Как-то Кайо слушал чукотские песни вместе с Шароновым. Летчик сидел и молчал. Кайо боялся, что ему не понравятся песни. Когда вышли из клуба, Василий Васильевич показал на свою голову и сказал:
— Не знаю, как выразить словами, — волосы шевелятся на голове, и холодок по спине течет… Черт знает что! Берёт!
И хотя вроде бы так не отзываются о явлениях искусства, Кайо был доволен, — значит, дошло до самого сердца, до самого нутра летчика!
Не в том ли радость жизни, что человек способен чувствовать душевное волнение от воспоминаний о полузабытом, от предчувствия прекрасного будущего, от ожидания чуда? А вот появись волшебник, который расписал бы жизнь человека наперед так, что был бы известен каждый час, — стоило бы жить в такой скуке?
В том Малом зале имени Глинки Кайо вспоминал мелодии, слышанные в детстве, возвращался мысленно на свою родину и ощущал в сердце тоску. И он думал о том, что осталось на родине. А ведь другие потосковали да и успокоились, стали настоящими горожанами, усвоив чуждые чукотским жителям привычки. Они могли часами бродить, не уставая, по каменным улицам и даже научились пить пиво.
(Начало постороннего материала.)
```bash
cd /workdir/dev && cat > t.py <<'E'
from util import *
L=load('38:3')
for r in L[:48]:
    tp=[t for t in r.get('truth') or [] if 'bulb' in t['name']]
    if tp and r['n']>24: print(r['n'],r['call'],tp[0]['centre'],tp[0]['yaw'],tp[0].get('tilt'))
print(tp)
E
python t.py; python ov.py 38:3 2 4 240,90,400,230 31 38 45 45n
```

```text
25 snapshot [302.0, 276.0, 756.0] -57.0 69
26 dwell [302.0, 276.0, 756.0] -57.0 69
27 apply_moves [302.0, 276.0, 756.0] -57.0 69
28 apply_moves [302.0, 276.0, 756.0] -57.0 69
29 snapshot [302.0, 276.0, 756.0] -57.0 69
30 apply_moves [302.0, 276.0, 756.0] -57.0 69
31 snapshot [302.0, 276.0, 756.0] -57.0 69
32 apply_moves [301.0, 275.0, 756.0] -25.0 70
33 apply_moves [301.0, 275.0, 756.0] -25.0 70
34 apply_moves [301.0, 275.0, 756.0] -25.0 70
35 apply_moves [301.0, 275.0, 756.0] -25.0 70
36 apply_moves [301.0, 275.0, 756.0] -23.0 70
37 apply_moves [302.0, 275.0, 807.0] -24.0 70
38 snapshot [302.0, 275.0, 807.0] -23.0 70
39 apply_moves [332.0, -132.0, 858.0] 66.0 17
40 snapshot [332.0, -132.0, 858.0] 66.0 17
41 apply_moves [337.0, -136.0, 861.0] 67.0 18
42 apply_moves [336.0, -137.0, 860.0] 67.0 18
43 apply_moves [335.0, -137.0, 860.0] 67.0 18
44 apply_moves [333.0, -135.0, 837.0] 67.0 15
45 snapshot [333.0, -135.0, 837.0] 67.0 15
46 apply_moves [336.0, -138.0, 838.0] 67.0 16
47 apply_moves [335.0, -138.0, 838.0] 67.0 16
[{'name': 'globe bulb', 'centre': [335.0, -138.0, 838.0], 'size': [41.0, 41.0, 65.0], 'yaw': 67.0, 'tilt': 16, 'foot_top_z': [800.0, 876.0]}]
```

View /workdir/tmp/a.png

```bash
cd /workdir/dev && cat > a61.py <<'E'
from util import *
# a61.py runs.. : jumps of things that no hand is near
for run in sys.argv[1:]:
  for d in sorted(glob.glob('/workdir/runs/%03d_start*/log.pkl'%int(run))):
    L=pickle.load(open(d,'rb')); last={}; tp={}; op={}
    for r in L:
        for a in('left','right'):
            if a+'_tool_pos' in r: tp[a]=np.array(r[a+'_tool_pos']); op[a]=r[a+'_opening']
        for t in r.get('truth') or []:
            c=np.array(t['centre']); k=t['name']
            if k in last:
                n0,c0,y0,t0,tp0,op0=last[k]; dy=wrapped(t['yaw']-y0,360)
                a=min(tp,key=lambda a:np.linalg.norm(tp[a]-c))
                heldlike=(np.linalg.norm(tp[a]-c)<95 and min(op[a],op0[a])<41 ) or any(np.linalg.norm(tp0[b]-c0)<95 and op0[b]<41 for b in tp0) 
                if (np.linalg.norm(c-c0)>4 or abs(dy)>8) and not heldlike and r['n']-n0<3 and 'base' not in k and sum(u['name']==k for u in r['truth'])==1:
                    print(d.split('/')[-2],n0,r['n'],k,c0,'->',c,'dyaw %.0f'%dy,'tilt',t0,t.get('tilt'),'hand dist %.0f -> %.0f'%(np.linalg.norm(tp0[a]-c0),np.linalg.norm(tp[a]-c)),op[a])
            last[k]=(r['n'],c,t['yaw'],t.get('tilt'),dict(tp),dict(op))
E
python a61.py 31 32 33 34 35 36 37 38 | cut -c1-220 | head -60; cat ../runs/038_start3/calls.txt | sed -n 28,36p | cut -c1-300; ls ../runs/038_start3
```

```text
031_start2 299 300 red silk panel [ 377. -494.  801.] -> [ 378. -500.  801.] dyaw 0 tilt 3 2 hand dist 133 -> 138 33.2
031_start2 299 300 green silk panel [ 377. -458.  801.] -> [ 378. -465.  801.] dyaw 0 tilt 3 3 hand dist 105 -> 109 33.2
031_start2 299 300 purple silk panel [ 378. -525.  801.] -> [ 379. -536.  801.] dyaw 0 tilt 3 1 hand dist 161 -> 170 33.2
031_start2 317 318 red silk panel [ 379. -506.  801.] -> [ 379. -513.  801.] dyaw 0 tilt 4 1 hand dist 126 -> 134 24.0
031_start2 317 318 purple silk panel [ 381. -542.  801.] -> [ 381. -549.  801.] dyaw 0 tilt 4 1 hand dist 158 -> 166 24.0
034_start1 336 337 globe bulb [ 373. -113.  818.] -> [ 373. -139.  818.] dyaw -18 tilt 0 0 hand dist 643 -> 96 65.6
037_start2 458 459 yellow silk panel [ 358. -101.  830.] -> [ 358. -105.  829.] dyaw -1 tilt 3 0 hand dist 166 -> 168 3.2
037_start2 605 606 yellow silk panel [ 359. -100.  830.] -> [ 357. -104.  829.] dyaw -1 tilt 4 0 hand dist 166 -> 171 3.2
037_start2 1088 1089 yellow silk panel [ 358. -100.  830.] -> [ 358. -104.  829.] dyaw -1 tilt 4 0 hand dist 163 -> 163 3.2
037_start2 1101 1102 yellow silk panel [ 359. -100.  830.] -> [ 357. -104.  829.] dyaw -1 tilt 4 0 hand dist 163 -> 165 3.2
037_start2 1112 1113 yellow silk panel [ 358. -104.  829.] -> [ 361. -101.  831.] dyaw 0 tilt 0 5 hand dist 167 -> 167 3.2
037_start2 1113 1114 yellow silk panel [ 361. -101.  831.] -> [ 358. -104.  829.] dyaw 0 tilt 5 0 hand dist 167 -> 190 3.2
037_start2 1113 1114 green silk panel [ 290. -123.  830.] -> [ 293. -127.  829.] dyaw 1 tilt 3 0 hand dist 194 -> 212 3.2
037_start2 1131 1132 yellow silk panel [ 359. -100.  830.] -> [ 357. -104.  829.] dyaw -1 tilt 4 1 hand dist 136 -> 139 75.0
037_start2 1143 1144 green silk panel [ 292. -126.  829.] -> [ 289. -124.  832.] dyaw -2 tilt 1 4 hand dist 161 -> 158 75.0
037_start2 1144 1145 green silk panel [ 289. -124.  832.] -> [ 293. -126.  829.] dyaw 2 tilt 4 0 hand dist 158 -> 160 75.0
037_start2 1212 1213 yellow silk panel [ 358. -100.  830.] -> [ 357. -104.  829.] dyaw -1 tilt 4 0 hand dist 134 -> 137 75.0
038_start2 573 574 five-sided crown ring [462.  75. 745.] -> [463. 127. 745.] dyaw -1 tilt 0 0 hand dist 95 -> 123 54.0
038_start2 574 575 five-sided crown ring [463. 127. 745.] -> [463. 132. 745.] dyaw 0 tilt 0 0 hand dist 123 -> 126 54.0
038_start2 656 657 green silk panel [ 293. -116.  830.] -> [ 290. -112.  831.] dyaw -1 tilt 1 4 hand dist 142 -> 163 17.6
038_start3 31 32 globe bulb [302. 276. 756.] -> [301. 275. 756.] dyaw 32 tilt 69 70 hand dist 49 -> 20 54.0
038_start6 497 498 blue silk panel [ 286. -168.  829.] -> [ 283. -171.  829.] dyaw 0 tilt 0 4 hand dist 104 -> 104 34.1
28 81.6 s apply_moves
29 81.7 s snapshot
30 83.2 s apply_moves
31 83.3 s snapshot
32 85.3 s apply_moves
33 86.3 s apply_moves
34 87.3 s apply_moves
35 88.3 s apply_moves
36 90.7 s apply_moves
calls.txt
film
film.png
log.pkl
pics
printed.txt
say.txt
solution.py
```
Кайо подружился с Мишей Мальковым, селькупом с Таймыра, фронтовиком, раненным в бою. До войны Миша учился в Институте народов Севера и оттуда ушел добровольцем на фронт. Он был человек общительный и встречался со своими фронтовыми друзьями, назначая им свидания чаще всего в какой-нибудь пивной на линиях Васильевского острова. Их было множество, особенно возле Василеостровского рынка. Бывшие солдаты заполняли тесные полуподвальные залы, где кроме пива и водки подавались огромные сардельки, вываренные так, что лопались от совсем легкого прикосновения вилки. Здесь собирались особые люди, и даже человек, который только что вышагивал с невозмутимым видом по Восьмой линии и был неприступен в своей замкнутости, здесь становился общительным, дружелюбным и отзывчивым. Всегда находился незнакомый приятель, который готов был угостить другого. За столиками сидели бывшие фронтовики, люди, прошедшие самое тяжкое испытание, которое только может выпасть на долю человека. Кайо вглядывался в их лица, стараясь заметить отпечаток, который накладывает необычное переживание: ведь люди стояли перед лицом смерти не однажды. А люди были очень усталые, будто возвратившиеся после долгой работы с оленьим стадом, после весенней моржовой охоты, когда несколько дней и ночей не смыкаешь глаз, бороздя на вельботе Берингов пролив. Морские охотники возвращались прокопченные пороховым дымом, и в их глазах была такая же усталость, как вот у этих, вернувшихся с войны.
Только уцелевшие на войне чаще всего вспоминали тех, кто остался лежать на своих и чужих полях, сурово-нежными словами поминали они погибших и плакали о тех, кто умер в блокадные голодные дни в этом каменном городе.
Кайо пытался представить, как выглядел Ленинград в военные дни, когда, осажденный со всех сторон, весь израненный, стоял он в светлом инее, как пелось в популярной тогда песне. Почти безлюдные улицы, нет освещения на Невском проспекте, в ясные морозные дни видно небо и звезды… Холодом веет от стылых стен каменных домов… Кайо вспоминалась тундра. В трудный год, когда гололед погнал стада далеко от яранг, он вышел из холодной яранги на еще более холодную волю и остановился, пораженный безысходностью. В пологе умирали от голода близкие и родные, а кругом была зловещая красота, которую нельзя было не почувствовать. Далеко лежали сине-красные, холодные, не тронутые ни единым живым следом снега. За сопками, низко у горизонта стояло непривычно красное, словно чужое солнце. Его лучи не грели, а только подчеркивали мертвенную белизну синих снегов, застывшей кровью лежали они на южных склонах. Видно было на десятки, а может быть, на сотни километров, но это пространство не радовало, не наполняло сердце восторгом, а угнетало, вызывало мысли об одиночестве в этом огромном мире и о возможности другого, теплого, заполненного людьми и всякой всячиной живого мира. Можно было сойти с ума от этой тишины, от страшного соседства со звездами и от полыхающего полярного солнца. Кайо казалось, что его забросили на чужую планету, где еще не родилась жизнь. Может быть, именно тогда и появилась в душе тундрового мальчика еще неосознанная, но постоянно осязаемая мечта о большом городе, где, куда ни посмотришь, всюду стоят людские жилища, и столько их там, и так они плотно поставлены, что и не видно, где кончаются. Между домами текут реки живых людей, одни спешат на работу, другие возвращаются назад. А кругом гул и шум от машин, от людских голосов, шум человеческой жизни.